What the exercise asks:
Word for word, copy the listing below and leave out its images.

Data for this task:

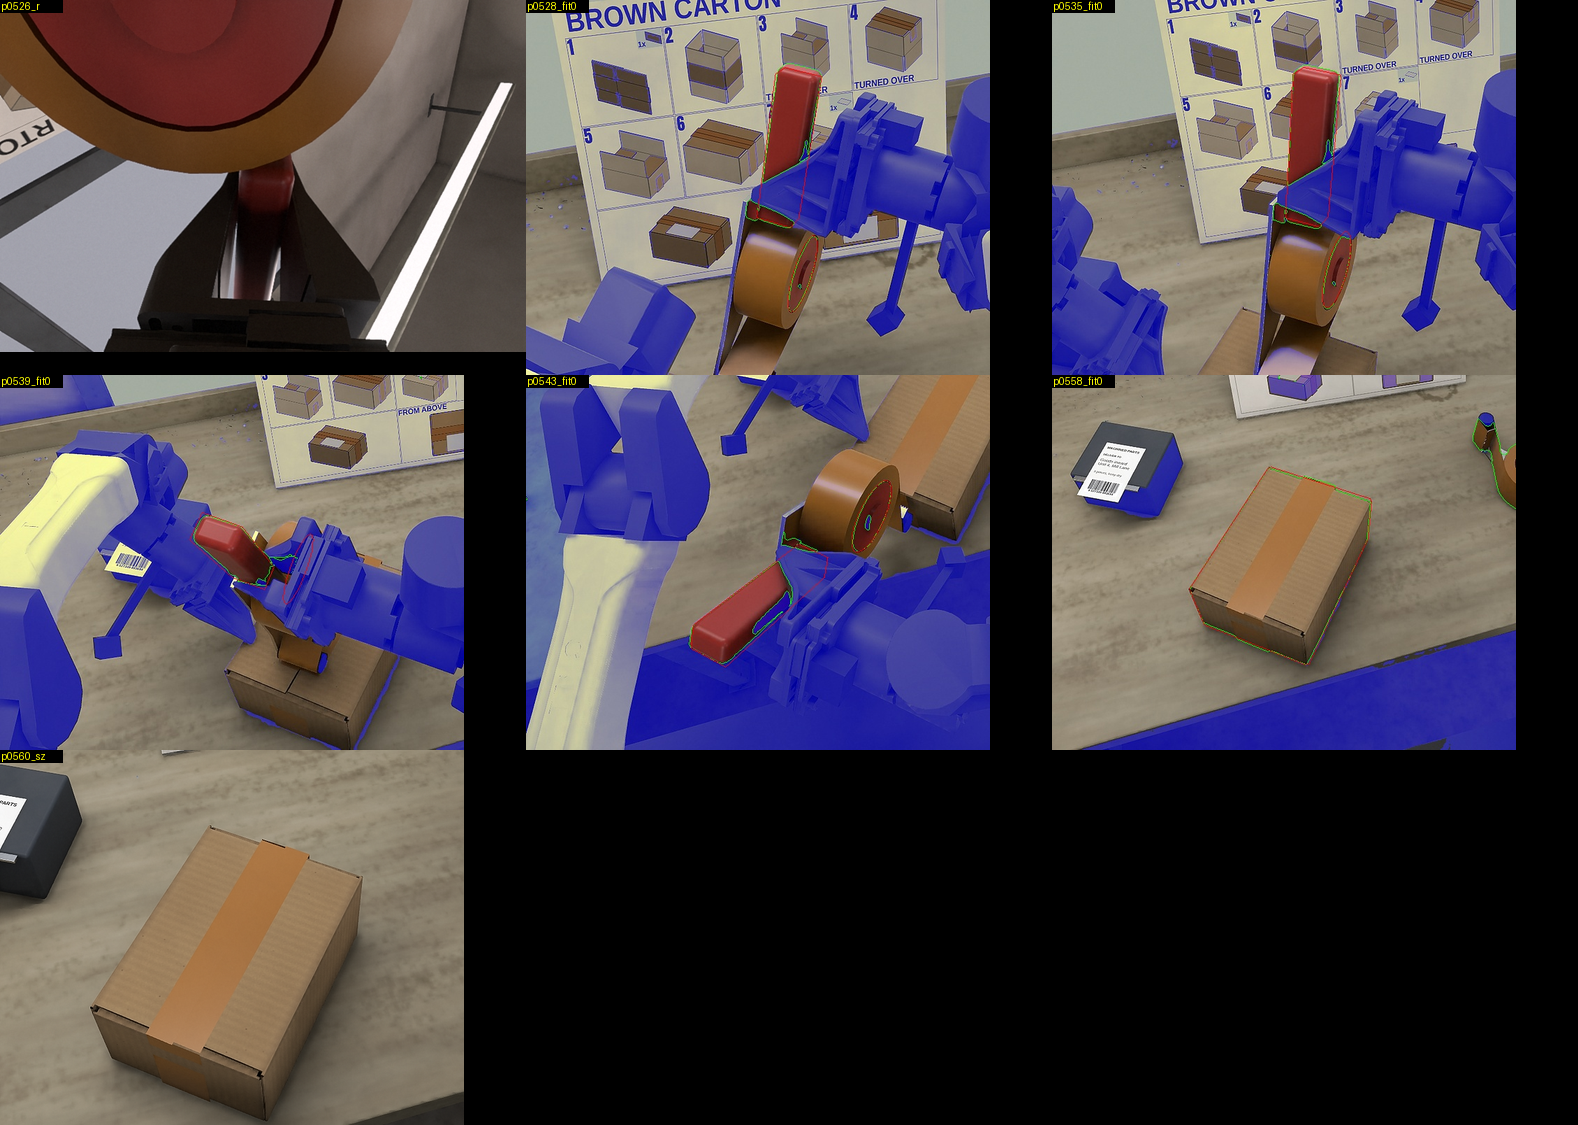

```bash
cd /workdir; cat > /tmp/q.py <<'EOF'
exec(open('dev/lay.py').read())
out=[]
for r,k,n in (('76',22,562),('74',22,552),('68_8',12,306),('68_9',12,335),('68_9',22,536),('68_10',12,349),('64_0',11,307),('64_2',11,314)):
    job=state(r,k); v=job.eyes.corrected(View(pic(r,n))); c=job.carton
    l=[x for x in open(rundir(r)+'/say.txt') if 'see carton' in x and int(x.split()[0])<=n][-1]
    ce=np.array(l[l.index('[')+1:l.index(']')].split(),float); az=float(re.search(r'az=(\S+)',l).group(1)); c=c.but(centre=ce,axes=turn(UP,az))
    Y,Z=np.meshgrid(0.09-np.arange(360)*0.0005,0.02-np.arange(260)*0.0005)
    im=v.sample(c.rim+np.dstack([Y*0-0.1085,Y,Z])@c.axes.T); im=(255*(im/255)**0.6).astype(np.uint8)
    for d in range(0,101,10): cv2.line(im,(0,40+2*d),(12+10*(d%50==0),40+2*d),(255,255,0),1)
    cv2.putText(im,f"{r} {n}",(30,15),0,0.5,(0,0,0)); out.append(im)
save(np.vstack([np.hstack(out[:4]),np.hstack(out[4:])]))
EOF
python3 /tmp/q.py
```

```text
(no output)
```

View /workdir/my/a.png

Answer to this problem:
```bash
cd /workdir; cat > /tmp/q.py <<'EOF'
exec(open('dev/lay.py').read())
out=[]
for r,k,n in (('76',22,562),('74',22,552),('68_8',12,306),('68_9',12,335),('68_9',22,536),('68_10',12,349),('64_0',11,307),('64_2',11,314)):
    job=state(r,k); v=job.eyes.corrected(View(pic(r,n))); c=job.carton
    l=[x for x in open(rundir(r)+'/say.txt') if 'see carton' in x and int(x.split()[0])<=n][-1]
    ce=np.array(l[l.index('[')+1:l.index(']')].split(),float); az=float(re.search(r'az=(\S+)',l).group(1)); c=c.but(centre=ce,axes=turn(UP,az))
    Y,Z=np.meshgrid(0.09-np.arange(360)*0.0005,0.02-np.arange(260)*0.0005)
    im=v.sample(c.rim+np.dstack([Y*0-0.1085,Y,Z])@c.axes.T); im=(255*(im/255)**0.6).astype(np.uint8)
    for d in range(0,101,10): cv2.line(im,(0,40+2*d),(12+10*(d%50==0),40+2*d),(255,255,0),1)
    cv2.putText(im,f"{r} {n}",(30,15),0,0.5,(0,0,0)); out.append(im)
save(np.vstack([np.hstack(out[:4]),np.hstack(out[4:])]))
EOF
python3 /tmp/q.py
```

```text
(no output)
```

View /workdir/my/a.png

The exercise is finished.